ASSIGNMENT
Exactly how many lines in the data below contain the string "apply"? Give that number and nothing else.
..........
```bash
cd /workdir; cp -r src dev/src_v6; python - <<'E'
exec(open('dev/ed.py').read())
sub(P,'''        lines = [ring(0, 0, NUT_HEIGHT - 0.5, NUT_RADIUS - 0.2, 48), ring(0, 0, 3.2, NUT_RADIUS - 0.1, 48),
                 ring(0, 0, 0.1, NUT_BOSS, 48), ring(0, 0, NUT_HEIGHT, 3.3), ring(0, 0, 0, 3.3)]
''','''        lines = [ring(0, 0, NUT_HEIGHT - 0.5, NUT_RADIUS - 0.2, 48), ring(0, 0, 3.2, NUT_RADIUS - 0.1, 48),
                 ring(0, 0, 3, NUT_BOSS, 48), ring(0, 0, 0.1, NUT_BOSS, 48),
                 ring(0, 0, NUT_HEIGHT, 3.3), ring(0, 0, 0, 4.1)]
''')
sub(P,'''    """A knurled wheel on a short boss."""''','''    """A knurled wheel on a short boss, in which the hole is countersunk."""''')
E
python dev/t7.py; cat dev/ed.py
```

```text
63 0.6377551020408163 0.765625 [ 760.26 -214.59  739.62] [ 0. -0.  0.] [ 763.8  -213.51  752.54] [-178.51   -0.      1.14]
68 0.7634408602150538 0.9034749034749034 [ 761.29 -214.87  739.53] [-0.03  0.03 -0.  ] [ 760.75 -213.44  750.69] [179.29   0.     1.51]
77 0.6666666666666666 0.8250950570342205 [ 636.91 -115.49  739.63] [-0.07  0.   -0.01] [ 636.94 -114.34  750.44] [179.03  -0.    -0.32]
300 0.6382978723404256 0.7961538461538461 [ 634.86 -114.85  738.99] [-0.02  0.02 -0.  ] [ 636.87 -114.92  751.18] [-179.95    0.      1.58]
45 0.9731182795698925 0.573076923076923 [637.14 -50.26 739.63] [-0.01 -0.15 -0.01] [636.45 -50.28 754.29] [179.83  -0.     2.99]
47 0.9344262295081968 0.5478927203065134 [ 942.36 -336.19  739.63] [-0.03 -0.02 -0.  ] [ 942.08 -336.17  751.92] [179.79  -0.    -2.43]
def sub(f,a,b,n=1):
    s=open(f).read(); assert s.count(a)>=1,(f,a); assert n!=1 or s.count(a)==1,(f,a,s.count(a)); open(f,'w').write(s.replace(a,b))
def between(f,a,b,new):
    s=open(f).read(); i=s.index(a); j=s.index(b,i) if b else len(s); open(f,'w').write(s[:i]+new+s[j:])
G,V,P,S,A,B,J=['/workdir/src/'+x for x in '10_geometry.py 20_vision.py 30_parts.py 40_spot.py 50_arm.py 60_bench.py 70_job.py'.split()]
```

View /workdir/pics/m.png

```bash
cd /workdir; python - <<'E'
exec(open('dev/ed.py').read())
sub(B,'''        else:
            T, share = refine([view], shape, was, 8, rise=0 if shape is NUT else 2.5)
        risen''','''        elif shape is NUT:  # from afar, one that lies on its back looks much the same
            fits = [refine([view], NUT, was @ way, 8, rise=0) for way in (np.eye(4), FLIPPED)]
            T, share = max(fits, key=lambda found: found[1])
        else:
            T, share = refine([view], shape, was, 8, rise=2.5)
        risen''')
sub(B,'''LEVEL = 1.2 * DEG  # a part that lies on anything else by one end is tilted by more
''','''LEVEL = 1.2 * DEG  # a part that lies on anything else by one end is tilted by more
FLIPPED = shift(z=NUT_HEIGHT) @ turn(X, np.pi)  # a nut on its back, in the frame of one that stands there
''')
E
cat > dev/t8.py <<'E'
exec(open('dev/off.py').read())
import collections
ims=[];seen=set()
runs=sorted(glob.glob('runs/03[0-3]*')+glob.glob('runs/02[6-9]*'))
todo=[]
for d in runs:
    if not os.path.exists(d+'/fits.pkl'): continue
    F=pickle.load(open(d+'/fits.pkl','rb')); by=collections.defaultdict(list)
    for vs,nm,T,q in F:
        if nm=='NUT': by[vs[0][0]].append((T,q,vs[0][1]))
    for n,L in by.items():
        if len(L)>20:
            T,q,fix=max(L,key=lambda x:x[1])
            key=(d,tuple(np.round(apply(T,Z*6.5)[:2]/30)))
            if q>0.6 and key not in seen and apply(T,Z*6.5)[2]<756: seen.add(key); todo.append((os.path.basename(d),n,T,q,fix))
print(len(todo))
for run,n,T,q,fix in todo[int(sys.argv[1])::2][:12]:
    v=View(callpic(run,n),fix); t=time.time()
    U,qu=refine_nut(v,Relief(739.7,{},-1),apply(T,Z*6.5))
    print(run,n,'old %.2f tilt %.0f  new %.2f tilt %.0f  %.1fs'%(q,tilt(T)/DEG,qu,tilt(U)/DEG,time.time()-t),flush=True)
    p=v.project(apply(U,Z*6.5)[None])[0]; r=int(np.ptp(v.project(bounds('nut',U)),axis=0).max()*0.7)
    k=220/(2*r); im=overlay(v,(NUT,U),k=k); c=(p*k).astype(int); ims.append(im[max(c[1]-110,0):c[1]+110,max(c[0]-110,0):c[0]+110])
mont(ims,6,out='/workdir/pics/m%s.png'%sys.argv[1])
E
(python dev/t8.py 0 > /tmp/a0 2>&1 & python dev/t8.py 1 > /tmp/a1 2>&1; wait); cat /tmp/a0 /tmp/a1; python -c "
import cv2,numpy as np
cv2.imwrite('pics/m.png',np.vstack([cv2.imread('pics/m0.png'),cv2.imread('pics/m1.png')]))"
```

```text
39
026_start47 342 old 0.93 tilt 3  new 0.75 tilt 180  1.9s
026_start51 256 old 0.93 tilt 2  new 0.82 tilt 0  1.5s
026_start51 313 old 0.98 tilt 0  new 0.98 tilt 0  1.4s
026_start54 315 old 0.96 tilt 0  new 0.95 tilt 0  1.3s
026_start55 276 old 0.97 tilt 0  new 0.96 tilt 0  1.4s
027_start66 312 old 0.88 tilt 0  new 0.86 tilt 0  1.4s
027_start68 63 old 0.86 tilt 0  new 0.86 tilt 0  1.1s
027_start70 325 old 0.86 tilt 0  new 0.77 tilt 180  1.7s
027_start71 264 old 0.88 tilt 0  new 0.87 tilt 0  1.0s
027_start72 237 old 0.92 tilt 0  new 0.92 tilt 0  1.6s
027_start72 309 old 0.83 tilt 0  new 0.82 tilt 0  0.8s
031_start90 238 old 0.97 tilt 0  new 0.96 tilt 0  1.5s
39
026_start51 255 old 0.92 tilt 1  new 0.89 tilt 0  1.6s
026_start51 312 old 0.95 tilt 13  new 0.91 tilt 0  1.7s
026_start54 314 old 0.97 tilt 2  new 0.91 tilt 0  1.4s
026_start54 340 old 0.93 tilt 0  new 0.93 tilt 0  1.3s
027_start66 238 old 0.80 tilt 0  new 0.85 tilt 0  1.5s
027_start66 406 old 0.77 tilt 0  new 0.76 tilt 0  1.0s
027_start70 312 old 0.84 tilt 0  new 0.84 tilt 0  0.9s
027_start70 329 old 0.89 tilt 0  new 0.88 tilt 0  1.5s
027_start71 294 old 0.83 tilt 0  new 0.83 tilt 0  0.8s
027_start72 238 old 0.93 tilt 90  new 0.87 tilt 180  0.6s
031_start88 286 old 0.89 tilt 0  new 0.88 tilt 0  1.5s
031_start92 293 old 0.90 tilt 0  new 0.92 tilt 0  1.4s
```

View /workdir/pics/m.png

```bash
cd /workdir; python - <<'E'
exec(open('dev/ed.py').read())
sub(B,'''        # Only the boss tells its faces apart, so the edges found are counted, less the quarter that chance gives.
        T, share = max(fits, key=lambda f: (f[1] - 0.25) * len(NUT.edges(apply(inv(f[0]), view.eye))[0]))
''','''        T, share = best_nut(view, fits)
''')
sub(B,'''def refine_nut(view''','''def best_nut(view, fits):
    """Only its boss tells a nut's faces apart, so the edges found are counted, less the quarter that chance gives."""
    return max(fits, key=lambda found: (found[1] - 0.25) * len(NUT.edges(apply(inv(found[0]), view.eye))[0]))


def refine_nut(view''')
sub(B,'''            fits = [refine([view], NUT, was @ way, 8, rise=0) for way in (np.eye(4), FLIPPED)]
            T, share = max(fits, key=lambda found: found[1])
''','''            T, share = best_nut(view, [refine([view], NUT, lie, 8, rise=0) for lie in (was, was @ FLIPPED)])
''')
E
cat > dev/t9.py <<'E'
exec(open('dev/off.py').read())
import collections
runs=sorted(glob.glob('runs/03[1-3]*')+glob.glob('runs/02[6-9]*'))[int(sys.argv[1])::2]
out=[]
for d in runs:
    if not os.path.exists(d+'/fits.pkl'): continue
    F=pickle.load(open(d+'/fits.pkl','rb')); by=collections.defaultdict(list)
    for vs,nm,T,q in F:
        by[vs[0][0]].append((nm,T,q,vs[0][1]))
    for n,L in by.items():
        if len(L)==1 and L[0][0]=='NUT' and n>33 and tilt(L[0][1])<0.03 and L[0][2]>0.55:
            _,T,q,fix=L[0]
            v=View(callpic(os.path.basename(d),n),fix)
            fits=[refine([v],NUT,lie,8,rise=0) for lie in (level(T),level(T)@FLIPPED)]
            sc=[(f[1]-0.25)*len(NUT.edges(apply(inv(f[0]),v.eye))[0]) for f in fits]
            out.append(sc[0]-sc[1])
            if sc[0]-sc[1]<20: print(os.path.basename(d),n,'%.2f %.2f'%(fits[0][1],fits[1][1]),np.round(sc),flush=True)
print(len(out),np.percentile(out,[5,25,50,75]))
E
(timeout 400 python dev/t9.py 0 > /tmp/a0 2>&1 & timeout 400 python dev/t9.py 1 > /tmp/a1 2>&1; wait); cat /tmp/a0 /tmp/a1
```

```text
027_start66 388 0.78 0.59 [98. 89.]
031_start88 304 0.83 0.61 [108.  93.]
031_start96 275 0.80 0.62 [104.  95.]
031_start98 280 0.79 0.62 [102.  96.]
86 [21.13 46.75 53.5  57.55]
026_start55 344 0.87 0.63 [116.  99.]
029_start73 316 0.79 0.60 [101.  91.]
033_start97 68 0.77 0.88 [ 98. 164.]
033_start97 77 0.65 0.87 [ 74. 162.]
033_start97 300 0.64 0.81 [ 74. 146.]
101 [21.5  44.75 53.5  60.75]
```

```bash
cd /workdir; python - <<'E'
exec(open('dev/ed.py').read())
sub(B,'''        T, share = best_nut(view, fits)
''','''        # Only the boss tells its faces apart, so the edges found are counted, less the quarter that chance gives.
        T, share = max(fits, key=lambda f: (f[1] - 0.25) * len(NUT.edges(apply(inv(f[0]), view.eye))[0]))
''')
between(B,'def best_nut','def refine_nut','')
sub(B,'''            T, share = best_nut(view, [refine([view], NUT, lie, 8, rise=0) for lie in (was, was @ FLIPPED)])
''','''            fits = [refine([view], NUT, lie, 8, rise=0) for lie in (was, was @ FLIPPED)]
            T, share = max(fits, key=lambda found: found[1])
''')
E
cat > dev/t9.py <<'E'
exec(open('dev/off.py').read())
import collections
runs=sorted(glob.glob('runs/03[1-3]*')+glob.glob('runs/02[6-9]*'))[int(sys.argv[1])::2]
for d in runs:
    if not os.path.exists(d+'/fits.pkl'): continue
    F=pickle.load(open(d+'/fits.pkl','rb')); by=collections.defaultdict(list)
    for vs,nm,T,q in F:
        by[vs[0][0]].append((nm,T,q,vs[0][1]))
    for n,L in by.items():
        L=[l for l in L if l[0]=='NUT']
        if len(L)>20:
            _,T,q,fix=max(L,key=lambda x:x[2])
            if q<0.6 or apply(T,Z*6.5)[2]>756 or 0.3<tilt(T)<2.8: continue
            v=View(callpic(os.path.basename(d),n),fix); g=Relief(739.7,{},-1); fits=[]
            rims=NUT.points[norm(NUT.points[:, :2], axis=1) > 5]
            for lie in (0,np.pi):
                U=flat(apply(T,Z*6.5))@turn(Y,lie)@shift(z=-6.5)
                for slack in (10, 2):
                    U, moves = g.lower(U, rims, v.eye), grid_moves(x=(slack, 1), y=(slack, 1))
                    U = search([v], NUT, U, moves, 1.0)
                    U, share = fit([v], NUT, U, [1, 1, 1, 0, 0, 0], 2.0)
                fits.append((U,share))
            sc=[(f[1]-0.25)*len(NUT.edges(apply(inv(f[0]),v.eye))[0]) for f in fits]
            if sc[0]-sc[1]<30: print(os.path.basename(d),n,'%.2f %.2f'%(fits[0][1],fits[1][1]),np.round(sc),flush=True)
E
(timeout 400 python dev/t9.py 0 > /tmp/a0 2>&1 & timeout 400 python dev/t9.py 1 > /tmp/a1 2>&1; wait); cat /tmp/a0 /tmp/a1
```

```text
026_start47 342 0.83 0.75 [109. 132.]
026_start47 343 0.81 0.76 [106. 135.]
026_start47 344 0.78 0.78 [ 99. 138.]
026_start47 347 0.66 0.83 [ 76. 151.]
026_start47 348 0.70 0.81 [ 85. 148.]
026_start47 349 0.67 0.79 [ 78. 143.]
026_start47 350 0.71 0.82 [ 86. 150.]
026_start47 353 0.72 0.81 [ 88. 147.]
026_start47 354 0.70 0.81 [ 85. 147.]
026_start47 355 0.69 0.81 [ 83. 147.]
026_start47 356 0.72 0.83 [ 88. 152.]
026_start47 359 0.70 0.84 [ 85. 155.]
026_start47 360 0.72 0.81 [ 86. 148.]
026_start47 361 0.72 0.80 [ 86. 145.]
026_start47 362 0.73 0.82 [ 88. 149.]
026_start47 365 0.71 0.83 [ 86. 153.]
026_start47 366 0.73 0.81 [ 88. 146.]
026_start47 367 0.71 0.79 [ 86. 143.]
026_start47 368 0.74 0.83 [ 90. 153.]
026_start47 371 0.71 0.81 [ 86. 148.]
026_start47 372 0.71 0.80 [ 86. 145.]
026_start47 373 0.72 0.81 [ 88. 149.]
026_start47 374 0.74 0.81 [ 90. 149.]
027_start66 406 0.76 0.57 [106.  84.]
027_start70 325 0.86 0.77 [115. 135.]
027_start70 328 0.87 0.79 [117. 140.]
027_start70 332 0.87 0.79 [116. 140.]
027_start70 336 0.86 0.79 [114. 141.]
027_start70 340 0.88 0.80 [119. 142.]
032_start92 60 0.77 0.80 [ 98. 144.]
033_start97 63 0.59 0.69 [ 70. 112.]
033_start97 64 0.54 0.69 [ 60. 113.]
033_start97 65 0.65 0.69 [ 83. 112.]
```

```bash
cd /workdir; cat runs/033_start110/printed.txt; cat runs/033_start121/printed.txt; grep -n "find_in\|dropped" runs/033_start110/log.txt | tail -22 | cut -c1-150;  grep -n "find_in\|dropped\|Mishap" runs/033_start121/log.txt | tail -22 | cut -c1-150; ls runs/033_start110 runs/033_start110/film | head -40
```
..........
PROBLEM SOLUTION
11